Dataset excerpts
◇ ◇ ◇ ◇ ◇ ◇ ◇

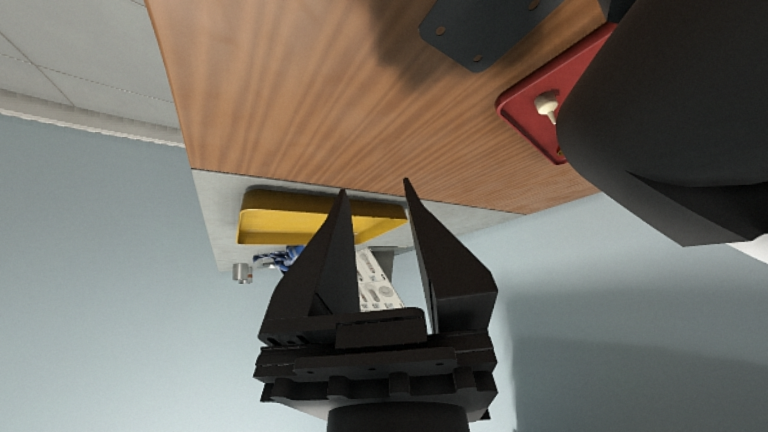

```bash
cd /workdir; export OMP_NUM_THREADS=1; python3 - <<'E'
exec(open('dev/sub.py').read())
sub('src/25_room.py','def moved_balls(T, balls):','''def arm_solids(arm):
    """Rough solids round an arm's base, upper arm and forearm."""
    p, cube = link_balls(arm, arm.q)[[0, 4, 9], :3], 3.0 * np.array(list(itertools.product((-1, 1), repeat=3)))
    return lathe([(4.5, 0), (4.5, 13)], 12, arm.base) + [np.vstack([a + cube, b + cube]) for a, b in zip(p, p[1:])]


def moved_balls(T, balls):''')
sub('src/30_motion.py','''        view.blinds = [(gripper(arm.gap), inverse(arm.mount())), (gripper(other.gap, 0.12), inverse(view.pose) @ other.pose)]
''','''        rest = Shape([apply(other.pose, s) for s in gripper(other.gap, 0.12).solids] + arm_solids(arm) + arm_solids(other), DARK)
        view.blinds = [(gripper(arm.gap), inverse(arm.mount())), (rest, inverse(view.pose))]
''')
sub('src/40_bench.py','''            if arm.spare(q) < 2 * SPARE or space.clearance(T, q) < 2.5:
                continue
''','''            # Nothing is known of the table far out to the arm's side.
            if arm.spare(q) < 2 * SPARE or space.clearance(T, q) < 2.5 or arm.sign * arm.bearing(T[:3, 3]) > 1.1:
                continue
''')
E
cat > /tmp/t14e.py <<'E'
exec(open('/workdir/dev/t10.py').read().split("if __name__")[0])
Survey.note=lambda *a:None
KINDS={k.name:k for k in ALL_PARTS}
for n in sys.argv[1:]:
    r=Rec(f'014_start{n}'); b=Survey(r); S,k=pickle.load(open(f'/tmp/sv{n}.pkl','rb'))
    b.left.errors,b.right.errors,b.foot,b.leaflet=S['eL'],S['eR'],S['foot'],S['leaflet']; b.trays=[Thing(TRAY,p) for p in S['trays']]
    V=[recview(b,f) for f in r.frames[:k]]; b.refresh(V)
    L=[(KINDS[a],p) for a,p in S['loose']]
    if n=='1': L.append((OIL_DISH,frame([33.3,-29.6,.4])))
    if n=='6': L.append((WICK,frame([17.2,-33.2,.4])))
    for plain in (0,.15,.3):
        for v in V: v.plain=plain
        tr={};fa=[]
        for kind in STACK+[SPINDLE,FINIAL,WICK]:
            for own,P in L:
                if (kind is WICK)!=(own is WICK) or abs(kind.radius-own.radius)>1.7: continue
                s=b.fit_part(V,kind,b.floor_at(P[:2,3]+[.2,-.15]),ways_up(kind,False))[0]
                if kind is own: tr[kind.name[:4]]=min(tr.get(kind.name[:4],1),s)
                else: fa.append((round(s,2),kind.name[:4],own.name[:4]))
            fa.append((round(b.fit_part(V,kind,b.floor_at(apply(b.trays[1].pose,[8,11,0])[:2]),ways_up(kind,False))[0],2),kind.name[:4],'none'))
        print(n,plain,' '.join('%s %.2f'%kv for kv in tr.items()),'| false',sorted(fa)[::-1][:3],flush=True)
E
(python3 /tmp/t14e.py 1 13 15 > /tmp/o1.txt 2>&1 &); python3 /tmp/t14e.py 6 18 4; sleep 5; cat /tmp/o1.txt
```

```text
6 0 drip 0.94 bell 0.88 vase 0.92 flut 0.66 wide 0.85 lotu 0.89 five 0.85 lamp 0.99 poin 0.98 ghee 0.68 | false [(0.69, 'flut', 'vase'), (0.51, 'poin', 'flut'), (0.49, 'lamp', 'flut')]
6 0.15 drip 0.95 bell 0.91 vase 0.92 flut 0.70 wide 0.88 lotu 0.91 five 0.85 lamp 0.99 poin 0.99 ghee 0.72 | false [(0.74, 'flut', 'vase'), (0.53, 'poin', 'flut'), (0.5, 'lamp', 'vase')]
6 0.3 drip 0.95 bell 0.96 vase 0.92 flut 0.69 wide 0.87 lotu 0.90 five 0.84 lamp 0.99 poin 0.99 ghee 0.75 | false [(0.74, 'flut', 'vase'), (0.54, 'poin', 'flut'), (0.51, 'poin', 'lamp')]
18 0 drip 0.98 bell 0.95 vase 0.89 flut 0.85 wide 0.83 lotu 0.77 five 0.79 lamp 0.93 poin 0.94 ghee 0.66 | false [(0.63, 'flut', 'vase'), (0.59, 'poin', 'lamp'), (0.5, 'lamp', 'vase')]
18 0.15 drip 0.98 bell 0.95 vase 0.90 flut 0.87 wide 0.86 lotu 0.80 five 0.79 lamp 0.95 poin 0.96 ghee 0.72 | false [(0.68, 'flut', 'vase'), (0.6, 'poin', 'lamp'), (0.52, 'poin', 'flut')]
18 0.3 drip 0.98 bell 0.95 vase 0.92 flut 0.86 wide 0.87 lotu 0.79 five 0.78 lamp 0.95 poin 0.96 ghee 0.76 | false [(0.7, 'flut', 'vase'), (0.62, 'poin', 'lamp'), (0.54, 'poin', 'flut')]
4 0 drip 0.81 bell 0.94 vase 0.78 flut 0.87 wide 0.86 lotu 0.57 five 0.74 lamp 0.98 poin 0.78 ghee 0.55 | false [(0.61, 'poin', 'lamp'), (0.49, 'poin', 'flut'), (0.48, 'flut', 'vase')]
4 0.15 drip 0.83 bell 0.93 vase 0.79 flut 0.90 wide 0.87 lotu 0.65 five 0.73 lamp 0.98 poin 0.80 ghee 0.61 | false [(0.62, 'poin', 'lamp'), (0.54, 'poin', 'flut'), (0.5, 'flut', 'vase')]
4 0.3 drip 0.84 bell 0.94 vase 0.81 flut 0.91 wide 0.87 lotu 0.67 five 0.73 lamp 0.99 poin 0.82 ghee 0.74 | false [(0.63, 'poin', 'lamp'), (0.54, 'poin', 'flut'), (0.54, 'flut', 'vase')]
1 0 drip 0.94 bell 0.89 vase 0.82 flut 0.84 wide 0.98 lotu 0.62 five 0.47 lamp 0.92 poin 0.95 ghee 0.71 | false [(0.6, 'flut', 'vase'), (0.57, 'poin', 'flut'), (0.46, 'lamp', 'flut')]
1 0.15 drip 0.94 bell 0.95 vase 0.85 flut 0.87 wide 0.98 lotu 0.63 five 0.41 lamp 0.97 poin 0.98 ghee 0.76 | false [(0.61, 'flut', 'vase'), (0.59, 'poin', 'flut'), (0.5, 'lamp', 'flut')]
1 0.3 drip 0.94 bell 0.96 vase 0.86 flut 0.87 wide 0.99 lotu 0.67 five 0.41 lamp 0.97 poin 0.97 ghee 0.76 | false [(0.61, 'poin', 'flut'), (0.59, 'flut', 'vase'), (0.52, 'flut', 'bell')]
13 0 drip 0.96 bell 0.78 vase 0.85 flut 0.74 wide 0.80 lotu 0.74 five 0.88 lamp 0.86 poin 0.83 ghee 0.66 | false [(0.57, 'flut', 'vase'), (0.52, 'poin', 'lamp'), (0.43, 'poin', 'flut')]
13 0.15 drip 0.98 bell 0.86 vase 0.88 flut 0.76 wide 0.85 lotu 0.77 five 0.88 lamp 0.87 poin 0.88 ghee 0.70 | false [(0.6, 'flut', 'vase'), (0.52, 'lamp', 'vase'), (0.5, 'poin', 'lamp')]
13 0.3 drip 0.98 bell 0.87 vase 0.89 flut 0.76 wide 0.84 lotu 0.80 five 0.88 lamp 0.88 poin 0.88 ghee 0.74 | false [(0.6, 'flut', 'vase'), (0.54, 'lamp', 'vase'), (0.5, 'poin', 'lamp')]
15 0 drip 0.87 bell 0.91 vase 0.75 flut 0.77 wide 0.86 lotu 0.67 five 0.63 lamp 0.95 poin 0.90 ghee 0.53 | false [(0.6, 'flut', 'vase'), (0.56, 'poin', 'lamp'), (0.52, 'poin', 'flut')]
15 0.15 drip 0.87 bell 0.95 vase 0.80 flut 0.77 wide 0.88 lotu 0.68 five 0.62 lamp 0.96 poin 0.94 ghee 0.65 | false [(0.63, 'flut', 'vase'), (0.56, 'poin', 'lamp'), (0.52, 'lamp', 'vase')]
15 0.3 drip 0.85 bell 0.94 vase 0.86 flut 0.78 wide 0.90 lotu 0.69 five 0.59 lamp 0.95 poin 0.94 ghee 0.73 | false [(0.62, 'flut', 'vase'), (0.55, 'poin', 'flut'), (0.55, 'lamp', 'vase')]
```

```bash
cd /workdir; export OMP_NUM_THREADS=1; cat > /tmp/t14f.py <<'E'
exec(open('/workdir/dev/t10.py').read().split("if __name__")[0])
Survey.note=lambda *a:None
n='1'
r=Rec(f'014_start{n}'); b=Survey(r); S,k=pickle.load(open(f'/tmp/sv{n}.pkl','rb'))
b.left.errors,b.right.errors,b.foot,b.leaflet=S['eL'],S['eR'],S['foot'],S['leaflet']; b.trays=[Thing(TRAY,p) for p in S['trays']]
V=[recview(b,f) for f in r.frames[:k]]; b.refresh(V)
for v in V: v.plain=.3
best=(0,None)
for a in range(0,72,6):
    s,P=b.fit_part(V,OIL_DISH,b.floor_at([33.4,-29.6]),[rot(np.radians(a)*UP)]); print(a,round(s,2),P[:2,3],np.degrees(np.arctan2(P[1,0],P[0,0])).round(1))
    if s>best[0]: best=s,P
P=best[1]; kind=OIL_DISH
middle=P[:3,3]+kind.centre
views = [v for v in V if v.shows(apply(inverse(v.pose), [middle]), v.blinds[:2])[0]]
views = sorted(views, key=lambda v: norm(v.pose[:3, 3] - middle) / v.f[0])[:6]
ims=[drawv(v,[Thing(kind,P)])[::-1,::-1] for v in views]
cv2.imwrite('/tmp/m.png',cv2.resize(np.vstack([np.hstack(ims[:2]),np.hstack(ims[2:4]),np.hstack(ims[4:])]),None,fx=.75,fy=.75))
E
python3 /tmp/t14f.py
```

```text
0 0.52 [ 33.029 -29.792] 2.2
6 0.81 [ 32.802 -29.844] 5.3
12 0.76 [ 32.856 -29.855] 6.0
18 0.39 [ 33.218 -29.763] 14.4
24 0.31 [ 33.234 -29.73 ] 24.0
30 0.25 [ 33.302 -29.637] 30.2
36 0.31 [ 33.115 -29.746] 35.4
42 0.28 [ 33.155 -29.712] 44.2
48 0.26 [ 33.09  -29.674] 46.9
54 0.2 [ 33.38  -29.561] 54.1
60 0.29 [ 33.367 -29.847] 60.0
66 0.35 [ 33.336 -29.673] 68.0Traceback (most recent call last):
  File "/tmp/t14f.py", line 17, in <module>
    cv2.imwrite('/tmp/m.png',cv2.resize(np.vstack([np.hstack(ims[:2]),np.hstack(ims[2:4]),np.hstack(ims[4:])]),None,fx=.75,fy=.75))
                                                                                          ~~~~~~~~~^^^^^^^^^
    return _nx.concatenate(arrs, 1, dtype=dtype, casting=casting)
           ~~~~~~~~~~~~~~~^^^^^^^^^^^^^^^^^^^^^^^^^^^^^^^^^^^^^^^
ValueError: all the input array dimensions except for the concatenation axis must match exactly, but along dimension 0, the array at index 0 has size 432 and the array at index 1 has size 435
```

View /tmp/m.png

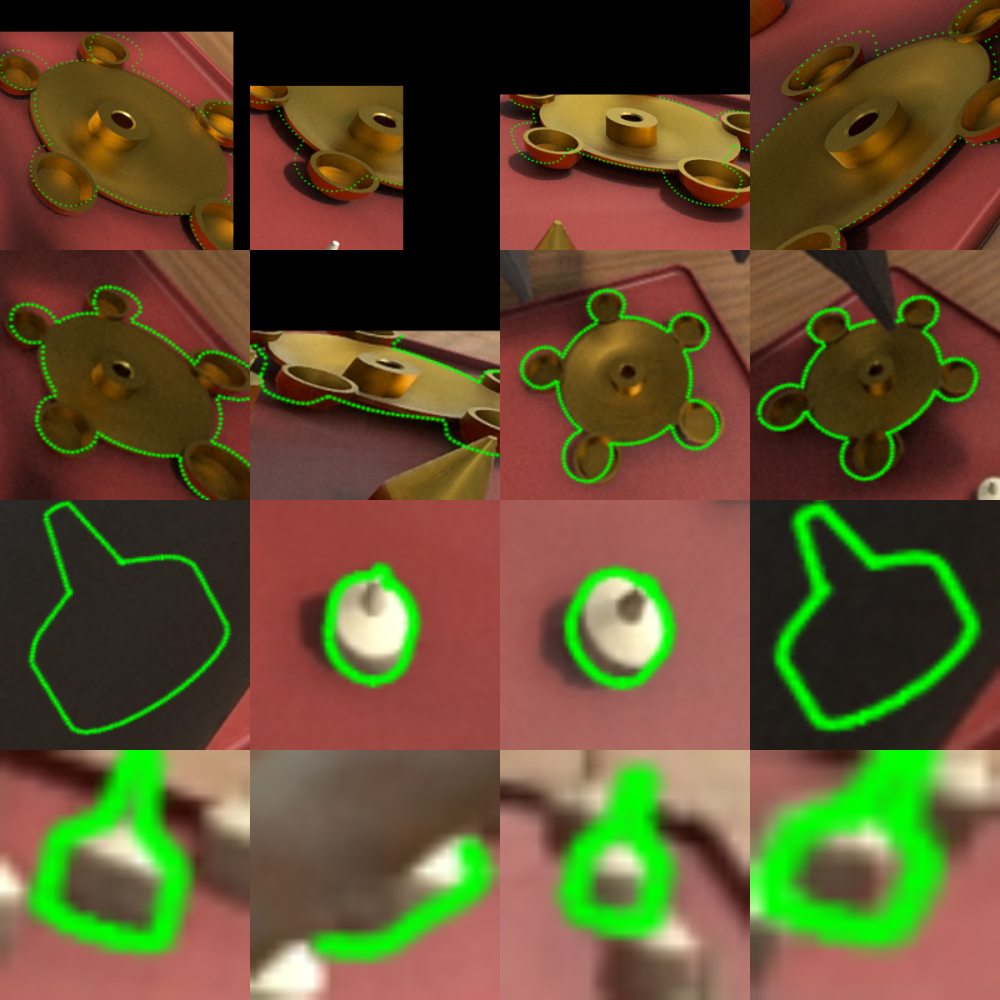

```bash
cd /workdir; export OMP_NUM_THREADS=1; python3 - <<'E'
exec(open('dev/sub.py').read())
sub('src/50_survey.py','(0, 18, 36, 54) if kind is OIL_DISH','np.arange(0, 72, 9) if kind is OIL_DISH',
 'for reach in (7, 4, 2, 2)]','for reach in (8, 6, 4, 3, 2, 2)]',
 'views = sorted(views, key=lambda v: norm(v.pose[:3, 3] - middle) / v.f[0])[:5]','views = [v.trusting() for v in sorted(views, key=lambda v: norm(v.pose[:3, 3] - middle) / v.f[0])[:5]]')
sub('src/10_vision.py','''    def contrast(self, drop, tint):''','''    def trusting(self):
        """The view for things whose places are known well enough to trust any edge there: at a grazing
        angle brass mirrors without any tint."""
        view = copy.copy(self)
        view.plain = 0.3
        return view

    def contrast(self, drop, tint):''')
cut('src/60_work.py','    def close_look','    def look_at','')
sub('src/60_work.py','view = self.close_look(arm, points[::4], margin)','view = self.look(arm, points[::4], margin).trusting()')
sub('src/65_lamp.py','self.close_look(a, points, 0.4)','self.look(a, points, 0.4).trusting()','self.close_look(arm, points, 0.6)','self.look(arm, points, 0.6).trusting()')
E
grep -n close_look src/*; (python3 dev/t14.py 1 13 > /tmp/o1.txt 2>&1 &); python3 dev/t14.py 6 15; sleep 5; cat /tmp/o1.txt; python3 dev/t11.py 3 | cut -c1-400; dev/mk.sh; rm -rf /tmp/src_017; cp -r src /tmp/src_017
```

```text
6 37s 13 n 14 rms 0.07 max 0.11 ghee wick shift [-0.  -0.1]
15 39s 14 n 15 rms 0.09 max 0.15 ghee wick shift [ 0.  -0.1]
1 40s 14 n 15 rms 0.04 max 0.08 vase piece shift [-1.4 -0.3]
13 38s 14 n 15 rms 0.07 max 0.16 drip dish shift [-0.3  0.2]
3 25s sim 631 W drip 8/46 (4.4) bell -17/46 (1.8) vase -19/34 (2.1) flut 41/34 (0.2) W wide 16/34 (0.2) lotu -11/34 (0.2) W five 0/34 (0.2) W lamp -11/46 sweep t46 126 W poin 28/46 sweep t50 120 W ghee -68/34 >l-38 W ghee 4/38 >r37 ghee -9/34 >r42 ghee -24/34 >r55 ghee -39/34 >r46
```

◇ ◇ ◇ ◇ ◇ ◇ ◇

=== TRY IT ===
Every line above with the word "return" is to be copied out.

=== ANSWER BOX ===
    return lathe([(4.5, 0), (4.5, 13)], 12, arm.base) + [np.vstack([a + cube, b + cube]) for a, b in zip(p, p[1:])]
    return _nx.concatenate(arrs, 1, dtype=dtype, casting=casting)
        return view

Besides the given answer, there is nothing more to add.